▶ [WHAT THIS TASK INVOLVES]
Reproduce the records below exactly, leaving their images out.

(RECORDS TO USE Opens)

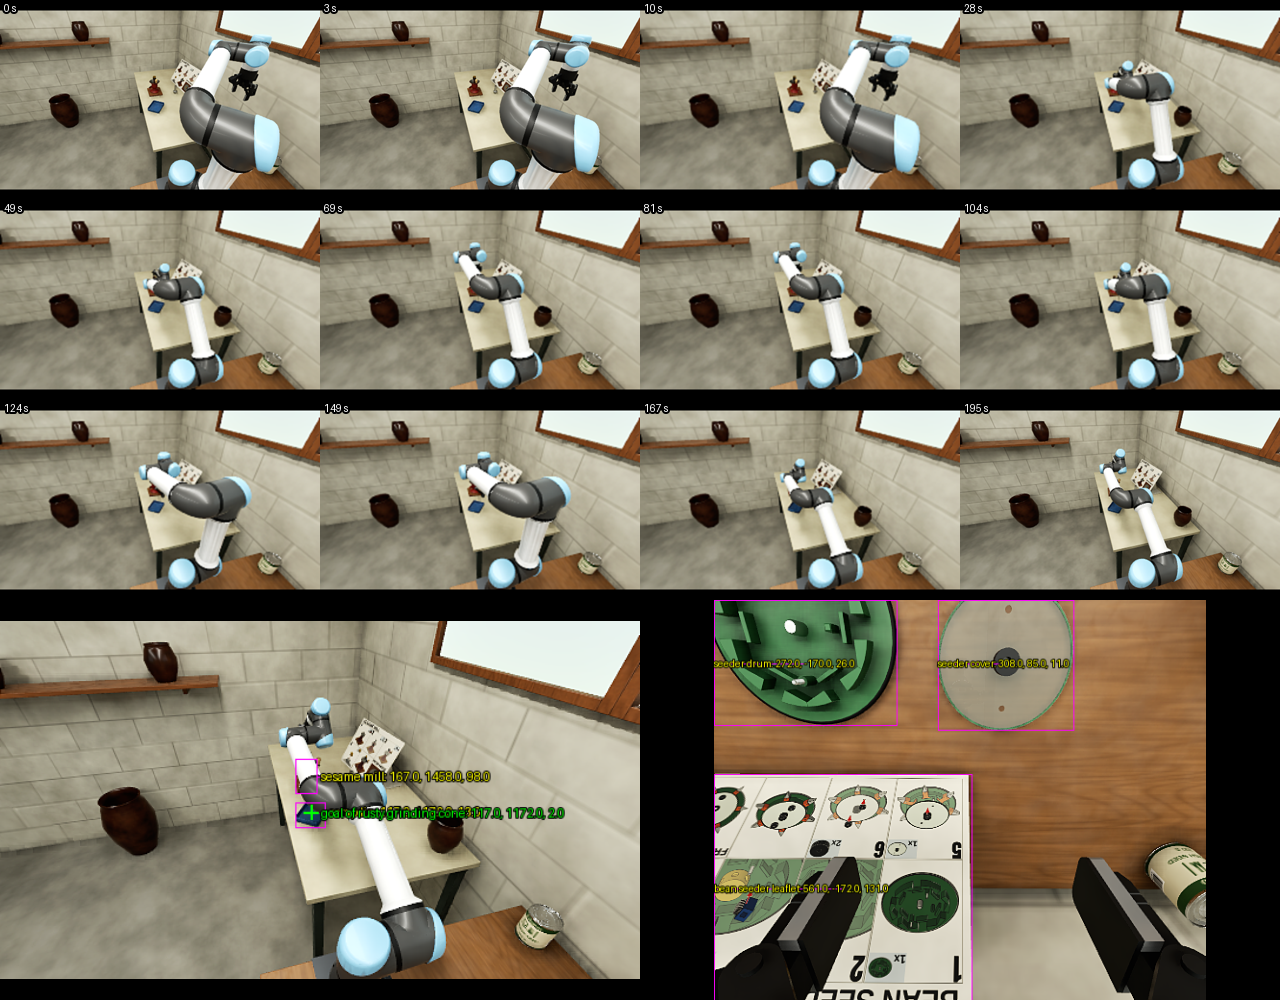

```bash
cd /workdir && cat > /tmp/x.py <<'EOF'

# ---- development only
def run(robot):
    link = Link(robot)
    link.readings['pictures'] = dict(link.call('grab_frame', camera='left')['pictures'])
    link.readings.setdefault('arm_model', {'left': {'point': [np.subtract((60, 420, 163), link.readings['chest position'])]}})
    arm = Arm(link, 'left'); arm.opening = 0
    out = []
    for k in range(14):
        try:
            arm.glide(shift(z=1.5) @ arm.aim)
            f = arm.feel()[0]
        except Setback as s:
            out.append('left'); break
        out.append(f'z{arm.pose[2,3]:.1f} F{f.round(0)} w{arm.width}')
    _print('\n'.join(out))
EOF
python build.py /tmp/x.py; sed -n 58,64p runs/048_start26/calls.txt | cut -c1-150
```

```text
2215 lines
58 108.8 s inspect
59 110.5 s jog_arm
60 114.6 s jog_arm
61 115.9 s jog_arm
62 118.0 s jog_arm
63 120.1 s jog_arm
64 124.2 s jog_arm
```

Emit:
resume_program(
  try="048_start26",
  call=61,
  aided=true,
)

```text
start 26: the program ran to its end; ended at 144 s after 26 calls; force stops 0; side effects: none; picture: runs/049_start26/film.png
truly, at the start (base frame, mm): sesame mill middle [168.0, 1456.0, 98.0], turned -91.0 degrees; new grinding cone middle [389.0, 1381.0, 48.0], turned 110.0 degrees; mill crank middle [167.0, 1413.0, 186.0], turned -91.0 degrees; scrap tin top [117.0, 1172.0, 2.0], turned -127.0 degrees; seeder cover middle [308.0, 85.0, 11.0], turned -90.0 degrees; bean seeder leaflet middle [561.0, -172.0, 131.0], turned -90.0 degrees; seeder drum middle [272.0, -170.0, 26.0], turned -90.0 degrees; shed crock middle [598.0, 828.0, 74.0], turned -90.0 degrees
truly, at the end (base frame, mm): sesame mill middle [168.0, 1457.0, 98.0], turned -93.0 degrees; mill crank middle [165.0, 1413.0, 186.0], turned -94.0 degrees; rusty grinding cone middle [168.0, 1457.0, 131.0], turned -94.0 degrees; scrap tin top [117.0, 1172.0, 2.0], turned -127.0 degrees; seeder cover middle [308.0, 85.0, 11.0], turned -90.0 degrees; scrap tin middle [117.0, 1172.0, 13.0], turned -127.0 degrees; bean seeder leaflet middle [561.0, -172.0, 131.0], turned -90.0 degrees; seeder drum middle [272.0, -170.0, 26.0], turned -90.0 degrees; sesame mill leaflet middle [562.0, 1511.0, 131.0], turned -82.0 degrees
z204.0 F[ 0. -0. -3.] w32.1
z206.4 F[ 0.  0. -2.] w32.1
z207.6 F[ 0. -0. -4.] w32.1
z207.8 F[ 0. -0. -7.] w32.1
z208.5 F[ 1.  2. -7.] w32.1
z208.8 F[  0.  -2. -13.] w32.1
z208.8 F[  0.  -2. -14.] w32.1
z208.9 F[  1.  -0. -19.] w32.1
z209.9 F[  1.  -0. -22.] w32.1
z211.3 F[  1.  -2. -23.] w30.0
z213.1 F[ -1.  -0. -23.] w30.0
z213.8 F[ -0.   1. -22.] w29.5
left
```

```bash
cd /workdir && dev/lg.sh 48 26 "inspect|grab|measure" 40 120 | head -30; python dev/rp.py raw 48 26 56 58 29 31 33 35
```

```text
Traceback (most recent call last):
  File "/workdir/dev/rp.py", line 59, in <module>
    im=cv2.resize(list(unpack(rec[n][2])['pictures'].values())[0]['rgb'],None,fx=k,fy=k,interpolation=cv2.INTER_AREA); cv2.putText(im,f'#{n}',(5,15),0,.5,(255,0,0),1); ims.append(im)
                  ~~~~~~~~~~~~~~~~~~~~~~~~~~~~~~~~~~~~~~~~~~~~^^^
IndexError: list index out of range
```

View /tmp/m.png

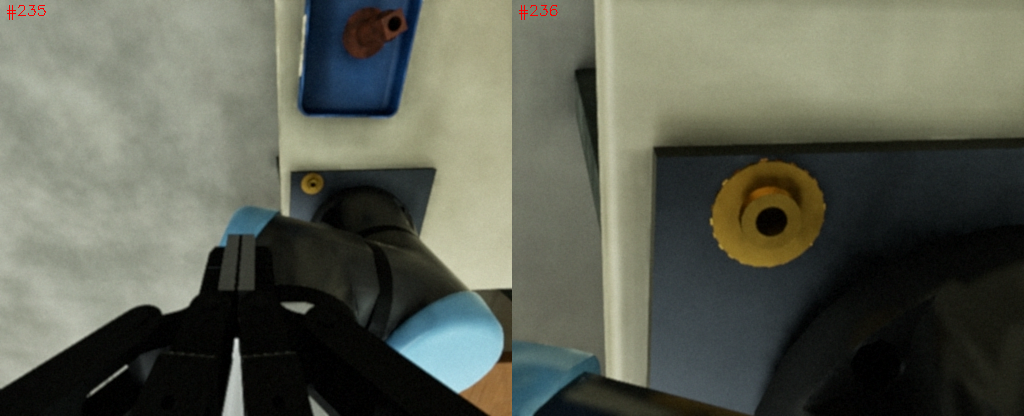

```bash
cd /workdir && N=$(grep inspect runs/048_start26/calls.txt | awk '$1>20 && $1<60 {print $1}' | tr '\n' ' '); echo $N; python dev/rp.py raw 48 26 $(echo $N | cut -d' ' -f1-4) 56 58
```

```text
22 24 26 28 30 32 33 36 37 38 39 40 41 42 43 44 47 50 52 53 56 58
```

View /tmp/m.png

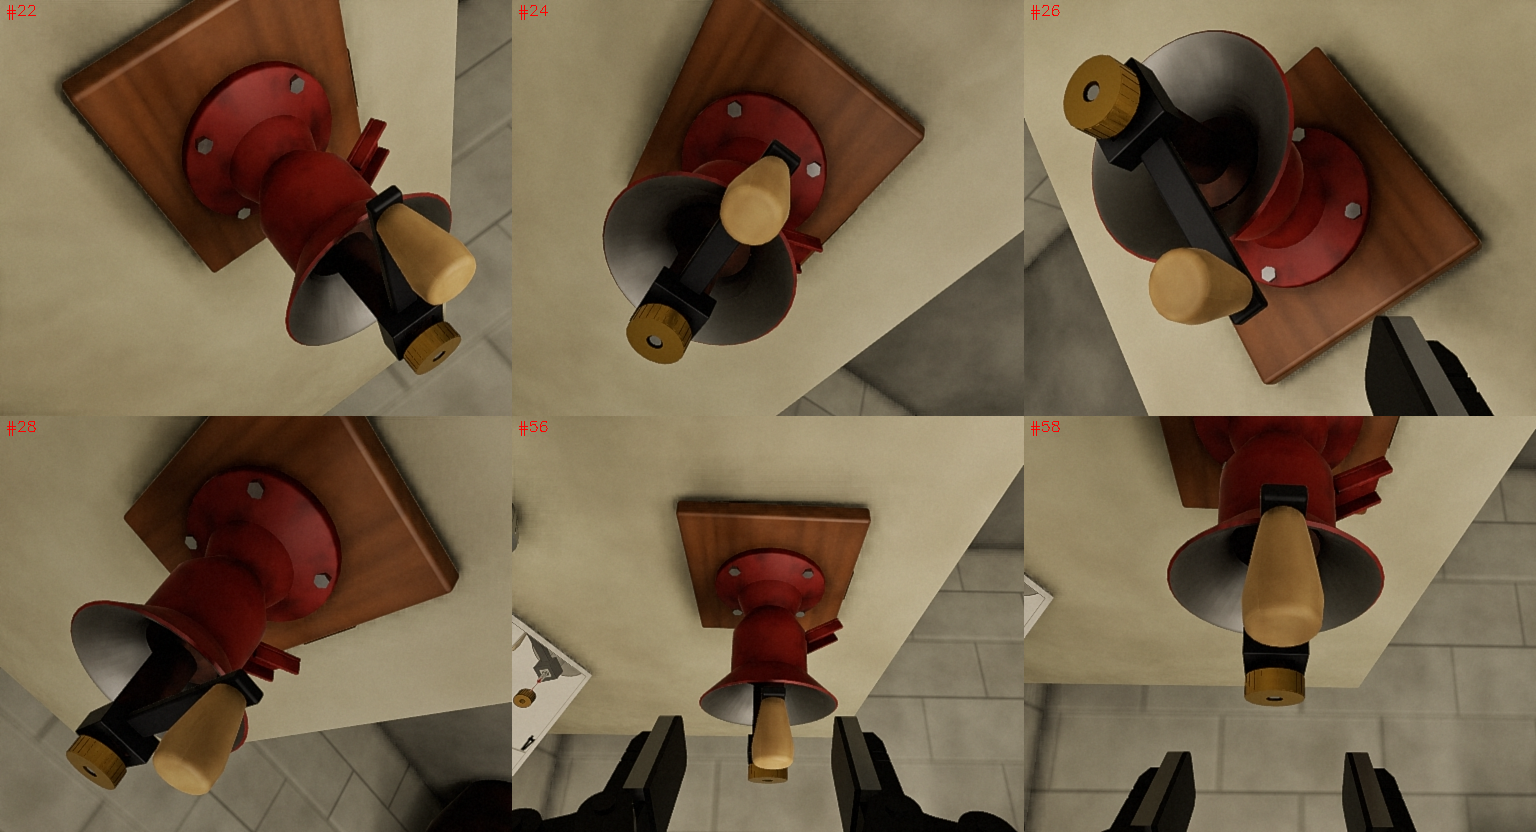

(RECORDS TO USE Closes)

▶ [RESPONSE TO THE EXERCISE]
```bash
cd /workdir && cat > /tmp/x.py <<'EOF'

# ---- development only
def run(robot):
    link = Link(robot)
    link.readings['pictures'] = dict(link.call('grab_frame', camera='left')['pictures'])
    link.readings.setdefault('arm_model', {'left': {'point': [np.subtract((60, 420, 163), link.readings['chest position'])]}})
    arm = Arm(link, 'left'); arm.opening = 0
    out = []
    for k in range(14):
        try:
            arm.glide(shift(z=1.5) @ arm.aim)
            f = arm.feel()[0]
        except Setback as s:
            out.append('left'); break
        out.append(f'z{arm.pose[2,3]:.1f} F{f.round(0)} w{arm.width}')
    _print('\n'.join(out))
EOF
python build.py /tmp/x.py; sed -n 58,64p runs/048_start26/calls.txt | cut -c1-150
```

```text
2215 lines
58 108.8 s inspect
59 110.5 s jog_arm
60 114.6 s jog_arm
61 115.9 s jog_arm
62 118.0 s jog_arm
63 120.1 s jog_arm
64 124.2 s jog_arm
```

Emit:
resume_program(
  try="048_start26",
  call=61,
  aided=true,
)

```text
start 26: the program ran to its end; ended at 144 s after 26 calls; force stops 0; side effects: none; picture: runs/049_start26/film.png
truly, at the start (base frame, mm): sesame mill middle [168.0, 1456.0, 98.0], turned -91.0 degrees; new grinding cone middle [389.0, 1381.0, 48.0], turned 110.0 degrees; mill crank middle [167.0, 1413.0, 186.0], turned -91.0 degrees; scrap tin top [117.0, 1172.0, 2.0], turned -127.0 degrees; seeder cover middle [308.0, 85.0, 11.0], turned -90.0 degrees; bean seeder leaflet middle [561.0, -172.0, 131.0], turned -90.0 degrees; seeder drum middle [272.0, -170.0, 26.0], turned -90.0 degrees; shed crock middle [598.0, 828.0, 74.0], turned -90.0 degrees
truly, at the end (base frame, mm): sesame mill middle [168.0, 1457.0, 98.0], turned -93.0 degrees; mill crank middle [165.0, 1413.0, 186.0], turned -94.0 degrees; rusty grinding cone middle [168.0, 1457.0, 131.0], turned -94.0 degrees; scrap tin top [117.0, 1172.0, 2.0], turned -127.0 degrees; seeder cover middle [308.0, 85.0, 11.0], turned -90.0 degrees; scrap tin middle [117.0, 1172.0, 13.0], turned -127.0 degrees; bean seeder leaflet middle [561.0, -172.0, 131.0], turned -90.0 degrees; seeder drum middle [272.0, -170.0, 26.0], turned -90.0 degrees; sesame mill leaflet middle [562.0, 1511.0, 131.0], turned -82.0 degrees
z204.0 F[ 0. -0. -3.] w32.1
z206.4 F[ 0.  0. -2.] w32.1
z207.6 F[ 0. -0. -4.] w32.1
z207.8 F[ 0. -0. -7.] w32.1
z208.5 F[ 1.  2. -7.] w32.1
z208.8 F[  0.  -2. -13.] w32.1
z208.8 F[  0.  -2. -14.] w32.1
z208.9 F[  1.  -0. -19.] w32.1
z209.9 F[  1.  -0. -22.] w32.1
z211.3 F[  1.  -2. -23.] w30.0
z213.1 F[ -1.  -0. -23.] w30.0
z213.8 F[ -0.   1. -22.] w29.5
left
```

```bash
cd /workdir && dev/lg.sh 48 26 "inspect|grab|measure" 40 120 | head -30; python dev/rp.py raw 48 26 56 58 29 31 33 35
```

```text
Traceback (most recent call last):
  File "/workdir/dev/rp.py", line 59, in <module>
    im=cv2.resize(list(unpack(rec[n][2])['pictures'].values())[0]['rgb'],None,fx=k,fy=k,interpolation=cv2.INTER_AREA); cv2.putText(im,f'#{n}',(5,15),0,.5,(255,0,0),1); ims.append(im)
                  ~~~~~~~~~~~~~~~~~~~~~~~~~~~~~~~~~~~~~~~~~~~~^^^
IndexError: list index out of range
```

View /tmp/m.png


```bash
cd /workdir && N=$(grep inspect runs/048_start26/calls.txt | awk '$1>20 && $1<60 {print $1}' | tr '\n' ' '); echo $N; python dev/rp.py raw 48 26 $(echo $N | cut -d' ' -f1-4) 56 58
```

```text
22 24 26 28 30 32 33 36 37 38 39 40 41 42 43 44 47 50 52 53 56 58
```

View /tmp/m.png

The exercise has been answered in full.